The Test Ahead
This article is from the archive of The New York Sun before the launch of its new website in 2022. The Sun has neither altered nor updated such articles but will seek to correct any errors, mis-categorizations or other problems introduced during transfer.

The decision by terrorists to strike in London and Glasgow just days after Prime Minister Blair left office is an indication of what may well await America after President Bush leaves office. It’s not an attractive scenario to contemplate, but it’s certainly within the realm of the possible that the Islamist extremists would want to test the will of the next president of America in the same way in which they were apparently testing the will of Prime Minister Brown.
One of the big questions of the presidential campaign ahead is how any of the would-be-leaders of America would respond to such an attempt. Would they blame the policies of their predecessor for provoking the terrorists or for failing to defeat the enemy? Would they pursue a strictly law-enforcement approach or would they react using all the instruments of war? What the attacks in Great Britain show is that these questions are not merely theoretical. Unfortunately, they are likely to be faced by President Bush’s successor.

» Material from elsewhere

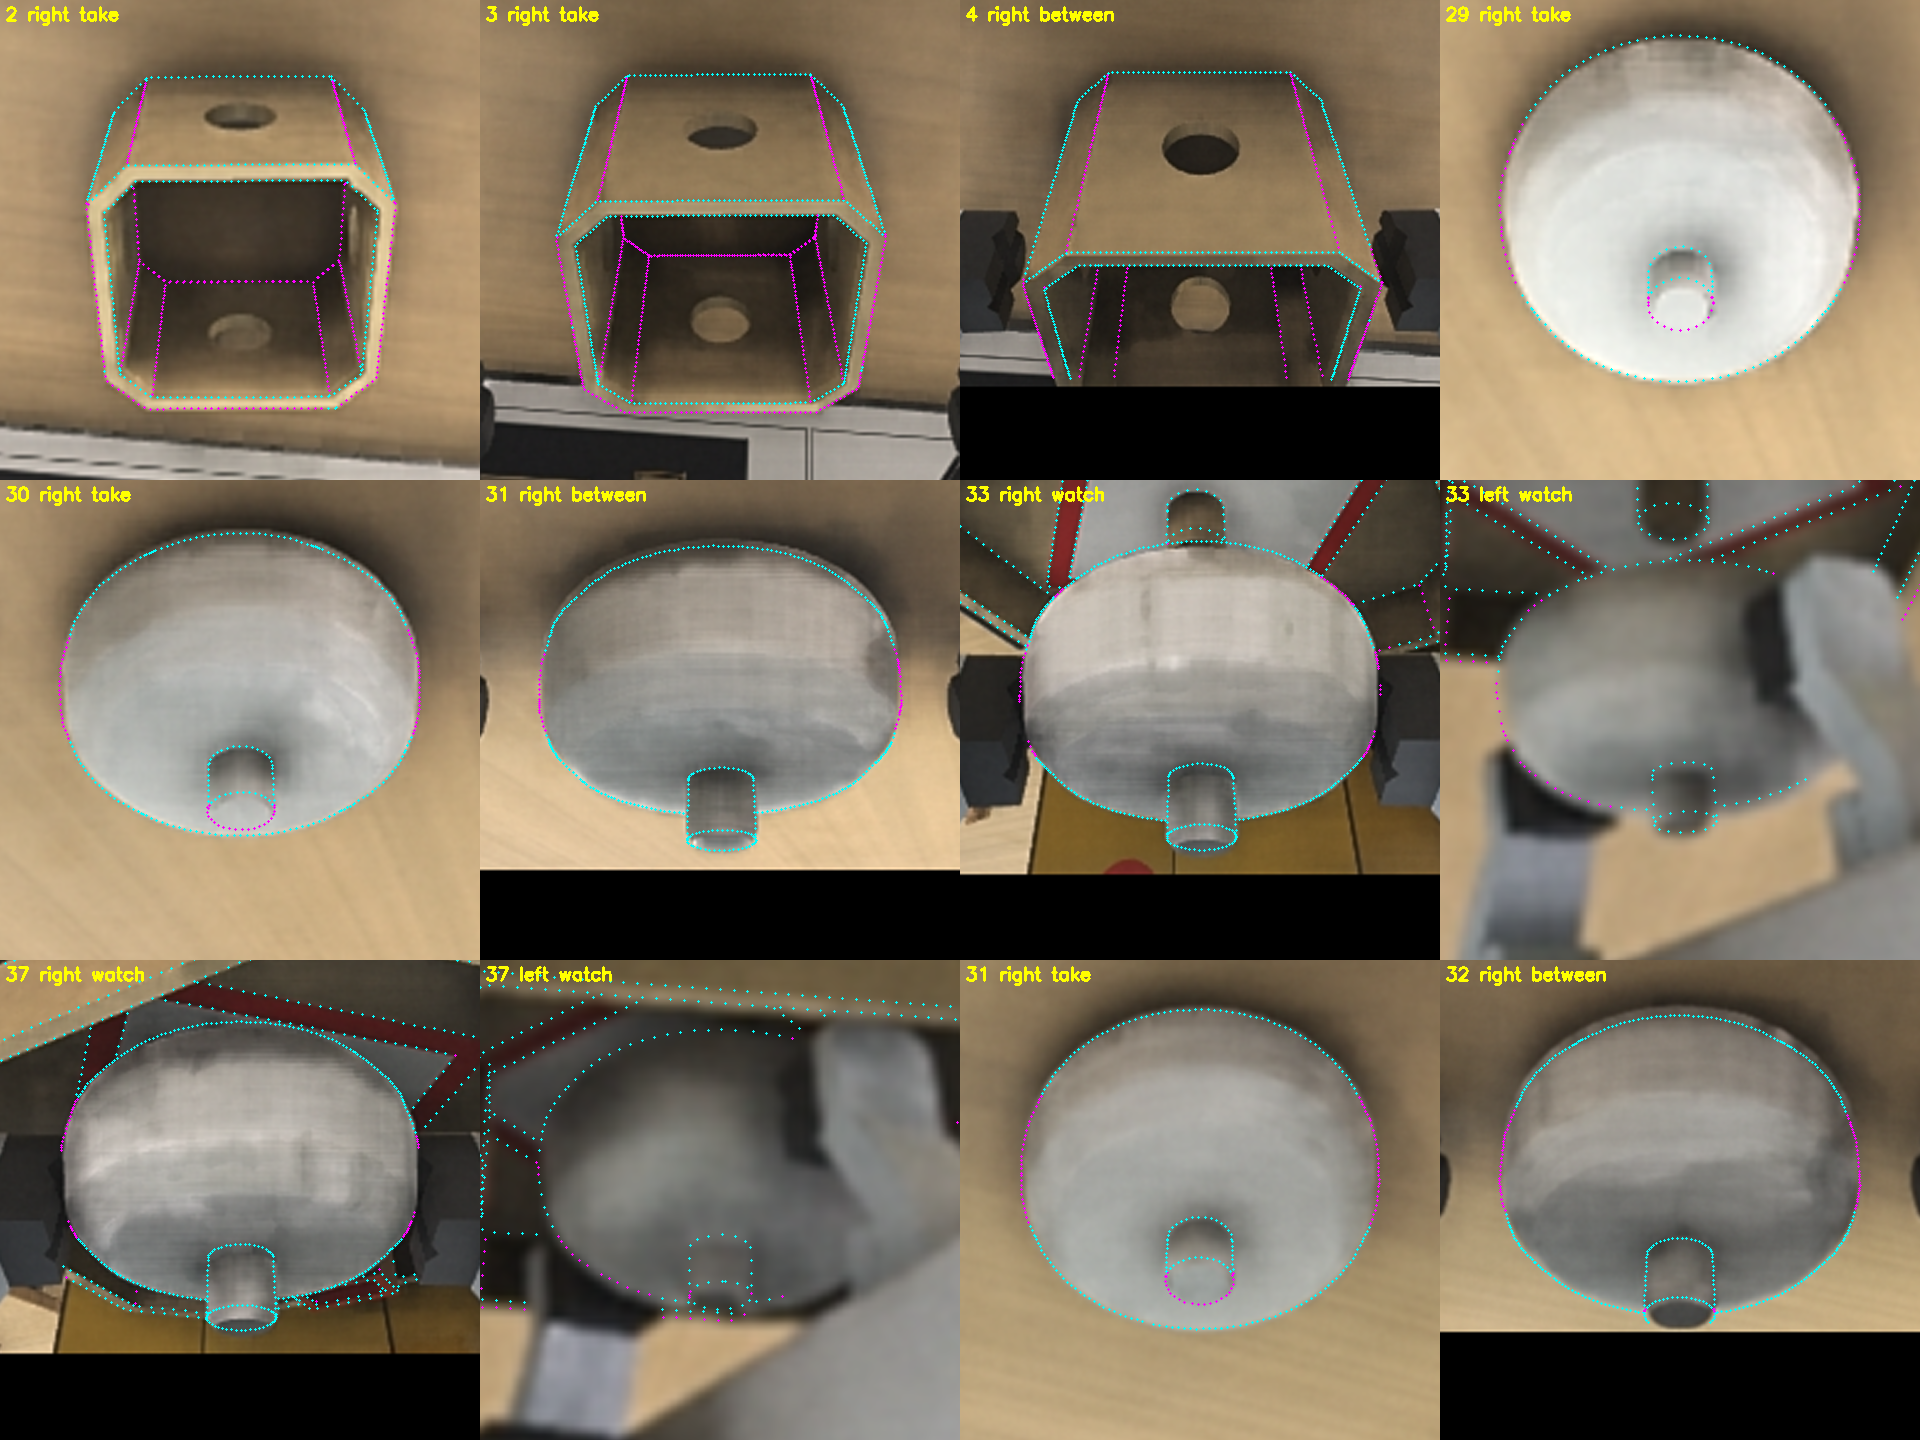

The positive aspect of such a test, if there can be said to be one, may be that it will become clearer to more Americans that the violence of the terrorists is not directed at a particular administration or its policies but against the West itself and its ideals of liberty and pluralism. Those who think that the terrorist threat will go away with the exit of Mr. Bush or Mr. Blair are mistaken; the terrorists won’t stop until they establish a caliphate of rule by Islamic law across the world, or until they are defeated.